A minute ago I was standing on a crowded street in the centre of Dublin, but now I had entered another world. Passing the old fashioned bar at the back of the bus I walked up the steps into what I can only describe as a traditional living room, with heavy red curtains, an iron fireplace and piles of old books. The windows were painted over and the light was low. It was the kind of place where you could imagine old uncles spinning yarns while your spine tingles at the thought of magical creatures tiptoeing about you.
The Battle of Clontarf
The bus moved off as Dylan began his tales. We couldn’t see out, which was disconcerting at first, but we were soon drawn into the enchanted world of the bus. As Dylan wove his web of ancient chronicles and mythology, reaching right back to Ireland’s earliest days, I began to realise than this was a place where history and legend were inextricably linked.

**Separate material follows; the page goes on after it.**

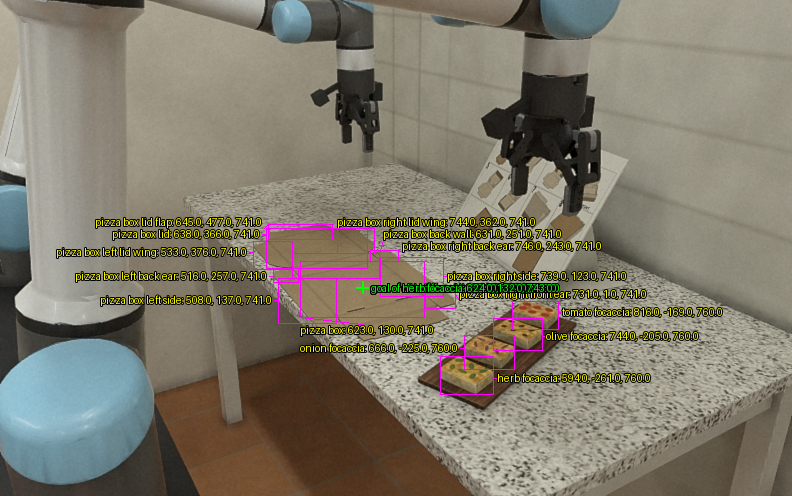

We stopped at Clontarf, site of Brian Boru’s famous victory against the Vikings, and stepped out of the bus, eyes blinking in the unaccustomed sunlight. We walked through fine Irish mist to the place where Brian Boru was met with ghostly visitations before his untimely death, and I felt the enchantment beginning to work on me. It was as if I had fallen through a wormhole, magically transported from the bustle of Dublin to this isolated and eerie spot. So it was no surprise when Dylan summoned up stories, and even the sights and sounds, of the spirits of old.
Conn of the Hundred Battles
Our next stop was at Beann Adair, where we looked out to sea and heard the tale of Conn of the Hundred Battles and his bewitchment by the otherworldly Becúna. Even the names of the people and the places here are enough to make you feel you are in another world.
It was a cold and blustery day, so the glass of Guinness that was pressed into my hand as we returned to the bus performed a different kind of magic. I sank into my seat, ready to absorb the story of an unlikely friendship between a fisherman and a Merrow (a kind of Irish merman). “And that fisherman died just a couple of years ago,” Dylan said as he concluded the tale.
So it was true, I thought: we are still surrounded by mythical creatures. I remembered how, earlier in the tour, Dylan had stood on the historic hill of Clontarf, mist swirling around him. “You have to believe in the little people,” he said. “Or they fade away.” And now, warm and relaxed by Ireland’s most enchanted brew, I had no problem at all in believing in the country’s magical past.